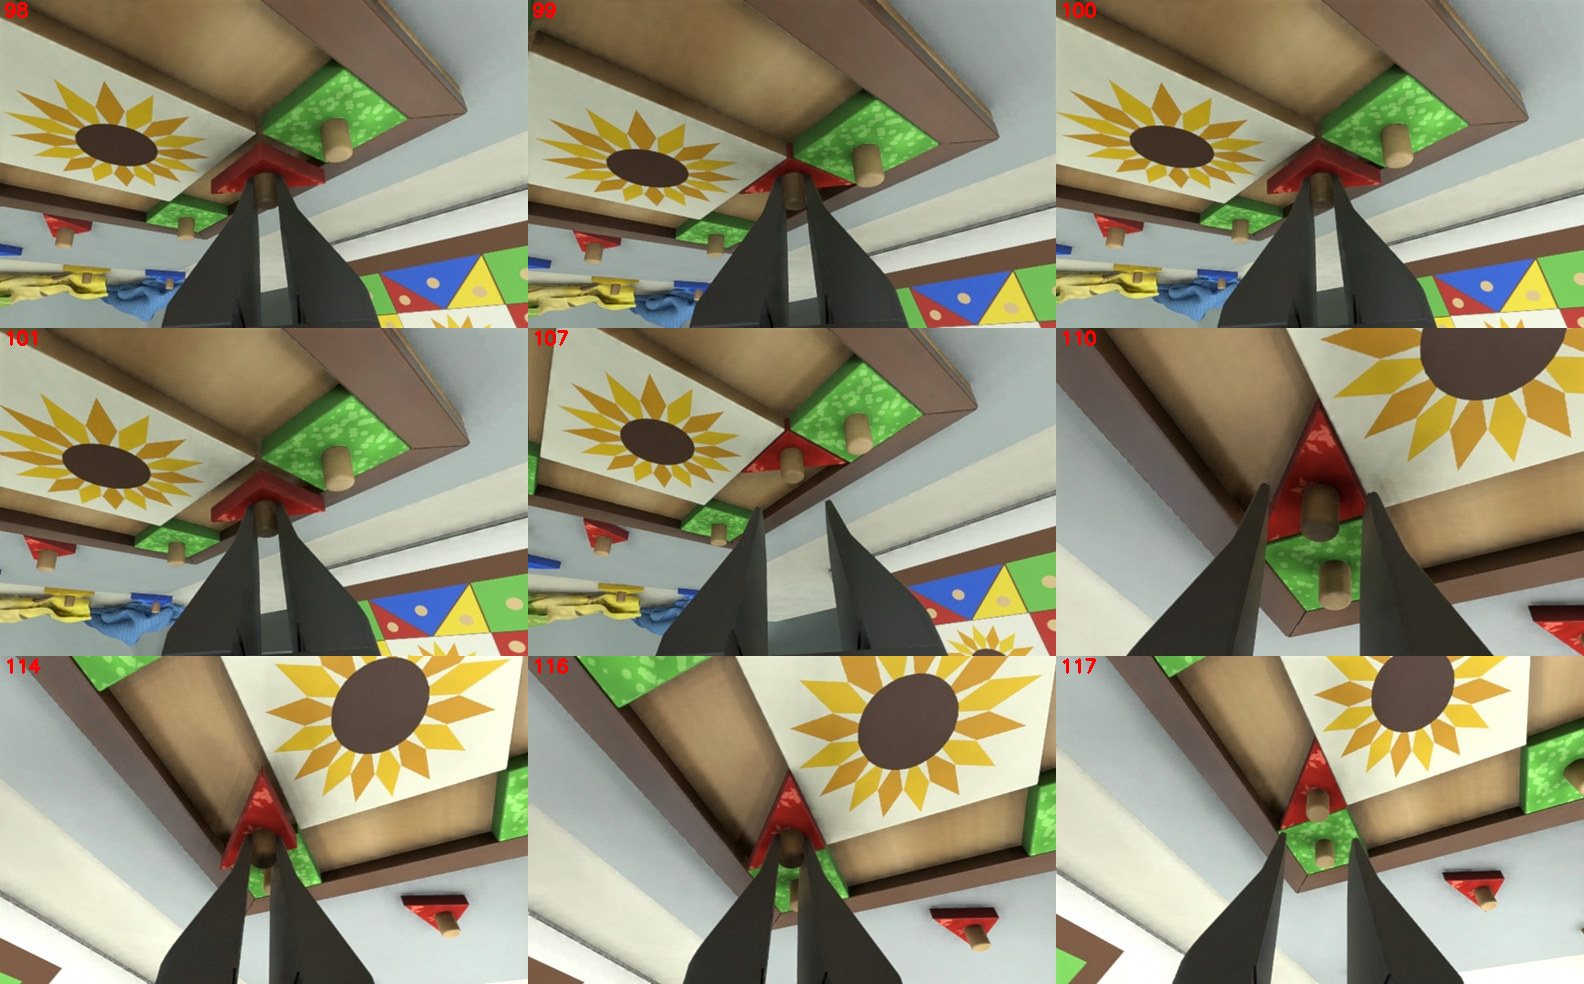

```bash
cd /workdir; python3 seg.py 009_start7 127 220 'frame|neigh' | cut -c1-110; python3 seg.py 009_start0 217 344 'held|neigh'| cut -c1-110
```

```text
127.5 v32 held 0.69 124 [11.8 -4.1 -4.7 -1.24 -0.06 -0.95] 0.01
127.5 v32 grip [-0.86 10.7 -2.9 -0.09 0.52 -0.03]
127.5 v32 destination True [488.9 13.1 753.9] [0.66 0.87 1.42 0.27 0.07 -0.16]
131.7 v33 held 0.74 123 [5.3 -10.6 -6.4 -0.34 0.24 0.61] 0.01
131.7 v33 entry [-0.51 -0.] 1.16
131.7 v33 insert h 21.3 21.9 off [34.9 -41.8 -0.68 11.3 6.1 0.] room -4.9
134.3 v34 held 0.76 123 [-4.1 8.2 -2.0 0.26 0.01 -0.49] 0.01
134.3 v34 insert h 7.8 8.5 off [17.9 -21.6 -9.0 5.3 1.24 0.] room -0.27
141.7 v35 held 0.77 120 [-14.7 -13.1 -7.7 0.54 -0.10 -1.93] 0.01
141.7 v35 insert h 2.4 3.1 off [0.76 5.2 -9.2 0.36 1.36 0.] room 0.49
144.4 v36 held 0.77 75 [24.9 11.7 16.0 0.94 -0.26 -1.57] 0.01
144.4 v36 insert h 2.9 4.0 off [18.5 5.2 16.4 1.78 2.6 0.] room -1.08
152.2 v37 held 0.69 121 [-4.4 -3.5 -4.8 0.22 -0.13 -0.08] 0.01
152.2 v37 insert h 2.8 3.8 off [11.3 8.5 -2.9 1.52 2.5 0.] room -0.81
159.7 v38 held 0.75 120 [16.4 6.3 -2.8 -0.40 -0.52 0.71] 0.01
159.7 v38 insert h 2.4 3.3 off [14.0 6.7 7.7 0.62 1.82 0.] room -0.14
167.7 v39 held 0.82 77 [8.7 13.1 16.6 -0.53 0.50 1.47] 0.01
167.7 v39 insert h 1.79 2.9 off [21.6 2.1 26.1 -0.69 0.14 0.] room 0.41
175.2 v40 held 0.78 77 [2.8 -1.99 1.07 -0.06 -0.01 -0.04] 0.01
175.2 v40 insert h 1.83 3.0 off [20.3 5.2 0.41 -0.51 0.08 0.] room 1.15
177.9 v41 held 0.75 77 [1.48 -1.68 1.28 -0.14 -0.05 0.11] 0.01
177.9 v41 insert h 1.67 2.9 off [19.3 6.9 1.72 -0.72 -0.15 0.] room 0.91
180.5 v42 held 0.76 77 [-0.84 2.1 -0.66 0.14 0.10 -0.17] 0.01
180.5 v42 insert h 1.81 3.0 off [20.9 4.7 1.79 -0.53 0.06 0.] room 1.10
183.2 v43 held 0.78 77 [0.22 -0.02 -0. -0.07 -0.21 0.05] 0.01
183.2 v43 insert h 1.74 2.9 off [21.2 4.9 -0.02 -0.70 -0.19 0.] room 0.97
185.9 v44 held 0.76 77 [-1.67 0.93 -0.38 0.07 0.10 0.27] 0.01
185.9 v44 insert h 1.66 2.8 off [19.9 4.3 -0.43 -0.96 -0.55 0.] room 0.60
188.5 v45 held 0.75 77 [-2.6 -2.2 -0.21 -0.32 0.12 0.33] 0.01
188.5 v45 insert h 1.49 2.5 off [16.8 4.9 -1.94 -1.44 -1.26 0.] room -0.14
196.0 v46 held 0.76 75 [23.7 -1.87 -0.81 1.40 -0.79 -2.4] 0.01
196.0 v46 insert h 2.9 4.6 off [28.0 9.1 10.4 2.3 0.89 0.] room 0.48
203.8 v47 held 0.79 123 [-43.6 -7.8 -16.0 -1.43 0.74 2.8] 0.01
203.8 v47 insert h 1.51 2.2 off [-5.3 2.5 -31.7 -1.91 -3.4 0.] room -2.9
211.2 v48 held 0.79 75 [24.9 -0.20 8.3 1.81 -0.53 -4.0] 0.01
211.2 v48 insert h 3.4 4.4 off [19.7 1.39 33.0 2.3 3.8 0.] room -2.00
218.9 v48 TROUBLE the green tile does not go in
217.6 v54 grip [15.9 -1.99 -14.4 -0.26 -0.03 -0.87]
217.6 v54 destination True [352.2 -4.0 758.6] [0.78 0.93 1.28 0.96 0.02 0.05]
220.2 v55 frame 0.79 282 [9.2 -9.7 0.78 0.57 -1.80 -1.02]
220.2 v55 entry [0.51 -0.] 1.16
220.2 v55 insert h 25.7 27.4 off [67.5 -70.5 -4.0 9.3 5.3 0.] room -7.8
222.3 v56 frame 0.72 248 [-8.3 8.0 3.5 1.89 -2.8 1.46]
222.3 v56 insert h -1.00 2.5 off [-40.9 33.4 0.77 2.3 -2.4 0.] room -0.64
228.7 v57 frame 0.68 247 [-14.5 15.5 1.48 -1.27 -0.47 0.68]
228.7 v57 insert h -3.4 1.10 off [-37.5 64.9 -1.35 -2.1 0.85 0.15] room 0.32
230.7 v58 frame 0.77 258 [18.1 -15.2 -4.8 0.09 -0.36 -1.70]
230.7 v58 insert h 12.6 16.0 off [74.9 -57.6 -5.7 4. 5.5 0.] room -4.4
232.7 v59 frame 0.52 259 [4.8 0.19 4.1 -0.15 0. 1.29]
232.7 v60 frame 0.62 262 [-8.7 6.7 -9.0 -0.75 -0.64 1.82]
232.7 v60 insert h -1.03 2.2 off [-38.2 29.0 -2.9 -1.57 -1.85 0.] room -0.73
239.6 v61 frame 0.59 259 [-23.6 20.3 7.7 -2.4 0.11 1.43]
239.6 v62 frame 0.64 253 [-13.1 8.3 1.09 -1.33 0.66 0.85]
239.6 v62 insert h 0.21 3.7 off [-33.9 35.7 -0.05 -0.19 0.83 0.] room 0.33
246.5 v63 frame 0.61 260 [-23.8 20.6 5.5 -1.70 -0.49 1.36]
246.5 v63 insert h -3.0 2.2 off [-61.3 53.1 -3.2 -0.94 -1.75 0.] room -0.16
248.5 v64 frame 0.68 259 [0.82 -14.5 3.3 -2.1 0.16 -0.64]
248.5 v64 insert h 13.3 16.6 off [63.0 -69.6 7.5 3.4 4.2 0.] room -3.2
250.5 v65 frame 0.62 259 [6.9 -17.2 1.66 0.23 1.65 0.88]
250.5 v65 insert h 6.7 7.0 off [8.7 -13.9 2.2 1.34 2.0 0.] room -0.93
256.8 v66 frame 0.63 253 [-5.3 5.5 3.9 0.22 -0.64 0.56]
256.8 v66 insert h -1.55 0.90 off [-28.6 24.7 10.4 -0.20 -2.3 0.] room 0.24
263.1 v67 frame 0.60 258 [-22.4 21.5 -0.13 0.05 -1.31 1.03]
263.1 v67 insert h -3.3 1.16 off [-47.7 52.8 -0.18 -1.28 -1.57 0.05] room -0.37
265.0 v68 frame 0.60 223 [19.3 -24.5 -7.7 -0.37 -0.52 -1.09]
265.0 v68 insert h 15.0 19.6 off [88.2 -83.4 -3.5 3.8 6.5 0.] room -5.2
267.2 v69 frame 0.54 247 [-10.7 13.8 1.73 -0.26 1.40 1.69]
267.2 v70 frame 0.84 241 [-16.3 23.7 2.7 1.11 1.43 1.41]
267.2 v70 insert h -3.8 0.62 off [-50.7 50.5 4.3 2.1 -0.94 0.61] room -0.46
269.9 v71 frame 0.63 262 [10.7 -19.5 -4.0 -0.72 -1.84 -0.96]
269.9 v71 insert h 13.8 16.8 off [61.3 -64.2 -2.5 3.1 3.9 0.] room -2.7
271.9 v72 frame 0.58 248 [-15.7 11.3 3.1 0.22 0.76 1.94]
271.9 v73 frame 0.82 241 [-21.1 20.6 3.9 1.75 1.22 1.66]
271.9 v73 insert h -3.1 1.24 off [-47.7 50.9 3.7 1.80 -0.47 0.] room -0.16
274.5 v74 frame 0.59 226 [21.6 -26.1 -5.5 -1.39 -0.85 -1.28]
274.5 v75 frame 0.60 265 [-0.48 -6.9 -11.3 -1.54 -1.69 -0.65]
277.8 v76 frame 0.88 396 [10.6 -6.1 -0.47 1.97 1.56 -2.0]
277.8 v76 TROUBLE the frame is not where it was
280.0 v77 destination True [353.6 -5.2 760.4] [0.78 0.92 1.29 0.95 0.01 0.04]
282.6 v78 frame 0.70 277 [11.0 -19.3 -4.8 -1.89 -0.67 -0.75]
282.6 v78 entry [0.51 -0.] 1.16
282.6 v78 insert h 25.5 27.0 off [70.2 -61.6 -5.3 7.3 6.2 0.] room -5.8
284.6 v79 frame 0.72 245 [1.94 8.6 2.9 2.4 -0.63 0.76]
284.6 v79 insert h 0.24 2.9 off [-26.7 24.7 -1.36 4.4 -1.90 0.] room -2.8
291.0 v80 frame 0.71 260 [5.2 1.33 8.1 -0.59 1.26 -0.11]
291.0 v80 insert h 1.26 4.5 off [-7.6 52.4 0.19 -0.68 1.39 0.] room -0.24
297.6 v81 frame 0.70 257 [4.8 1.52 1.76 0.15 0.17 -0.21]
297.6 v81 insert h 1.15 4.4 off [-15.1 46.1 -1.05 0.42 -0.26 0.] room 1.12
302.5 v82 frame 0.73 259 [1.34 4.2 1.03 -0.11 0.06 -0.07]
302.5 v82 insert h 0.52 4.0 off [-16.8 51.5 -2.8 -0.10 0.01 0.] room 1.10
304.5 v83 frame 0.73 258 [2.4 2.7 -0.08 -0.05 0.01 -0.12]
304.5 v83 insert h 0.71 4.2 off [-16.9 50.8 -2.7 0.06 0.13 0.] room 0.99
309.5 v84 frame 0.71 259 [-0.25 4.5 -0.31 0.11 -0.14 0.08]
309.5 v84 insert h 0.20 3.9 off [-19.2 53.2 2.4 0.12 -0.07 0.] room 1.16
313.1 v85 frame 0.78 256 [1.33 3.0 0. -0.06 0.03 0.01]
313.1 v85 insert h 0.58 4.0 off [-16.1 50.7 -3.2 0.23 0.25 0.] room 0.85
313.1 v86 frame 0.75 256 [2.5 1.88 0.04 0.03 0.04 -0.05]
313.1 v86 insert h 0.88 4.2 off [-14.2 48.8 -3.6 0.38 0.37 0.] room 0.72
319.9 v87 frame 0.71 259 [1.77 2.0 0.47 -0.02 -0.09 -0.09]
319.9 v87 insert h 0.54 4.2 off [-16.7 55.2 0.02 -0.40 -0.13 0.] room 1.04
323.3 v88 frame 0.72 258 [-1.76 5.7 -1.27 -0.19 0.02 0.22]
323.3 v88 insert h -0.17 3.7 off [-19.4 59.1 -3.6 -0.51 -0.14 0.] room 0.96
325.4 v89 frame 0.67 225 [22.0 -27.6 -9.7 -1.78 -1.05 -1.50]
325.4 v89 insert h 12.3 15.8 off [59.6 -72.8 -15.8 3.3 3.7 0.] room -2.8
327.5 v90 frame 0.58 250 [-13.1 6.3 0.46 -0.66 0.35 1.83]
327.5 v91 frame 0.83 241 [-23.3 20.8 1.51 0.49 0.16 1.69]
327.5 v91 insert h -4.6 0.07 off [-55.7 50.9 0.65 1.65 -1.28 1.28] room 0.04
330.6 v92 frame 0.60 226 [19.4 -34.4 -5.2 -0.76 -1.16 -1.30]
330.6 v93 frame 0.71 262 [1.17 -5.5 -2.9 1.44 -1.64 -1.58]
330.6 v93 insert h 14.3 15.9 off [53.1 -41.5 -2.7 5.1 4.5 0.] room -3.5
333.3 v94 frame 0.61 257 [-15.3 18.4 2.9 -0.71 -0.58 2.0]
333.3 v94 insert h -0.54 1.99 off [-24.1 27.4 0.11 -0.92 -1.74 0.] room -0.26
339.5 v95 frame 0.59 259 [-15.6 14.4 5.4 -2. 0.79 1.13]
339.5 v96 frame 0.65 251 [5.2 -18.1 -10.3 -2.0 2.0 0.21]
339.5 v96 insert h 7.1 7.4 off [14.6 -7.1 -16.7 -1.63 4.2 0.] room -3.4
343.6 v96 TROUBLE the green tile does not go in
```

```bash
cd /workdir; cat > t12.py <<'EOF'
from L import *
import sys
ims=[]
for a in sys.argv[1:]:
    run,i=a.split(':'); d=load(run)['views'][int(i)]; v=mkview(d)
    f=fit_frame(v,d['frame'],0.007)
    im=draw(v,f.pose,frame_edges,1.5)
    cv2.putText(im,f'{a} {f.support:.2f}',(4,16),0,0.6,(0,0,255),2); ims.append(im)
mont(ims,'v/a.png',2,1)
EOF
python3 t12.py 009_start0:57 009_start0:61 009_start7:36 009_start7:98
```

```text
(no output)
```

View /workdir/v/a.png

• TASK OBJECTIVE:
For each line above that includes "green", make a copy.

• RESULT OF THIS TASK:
218.9 v48 TROUBLE the green tile does not go in
343.6 v96 TROUBLE the green tile does not go in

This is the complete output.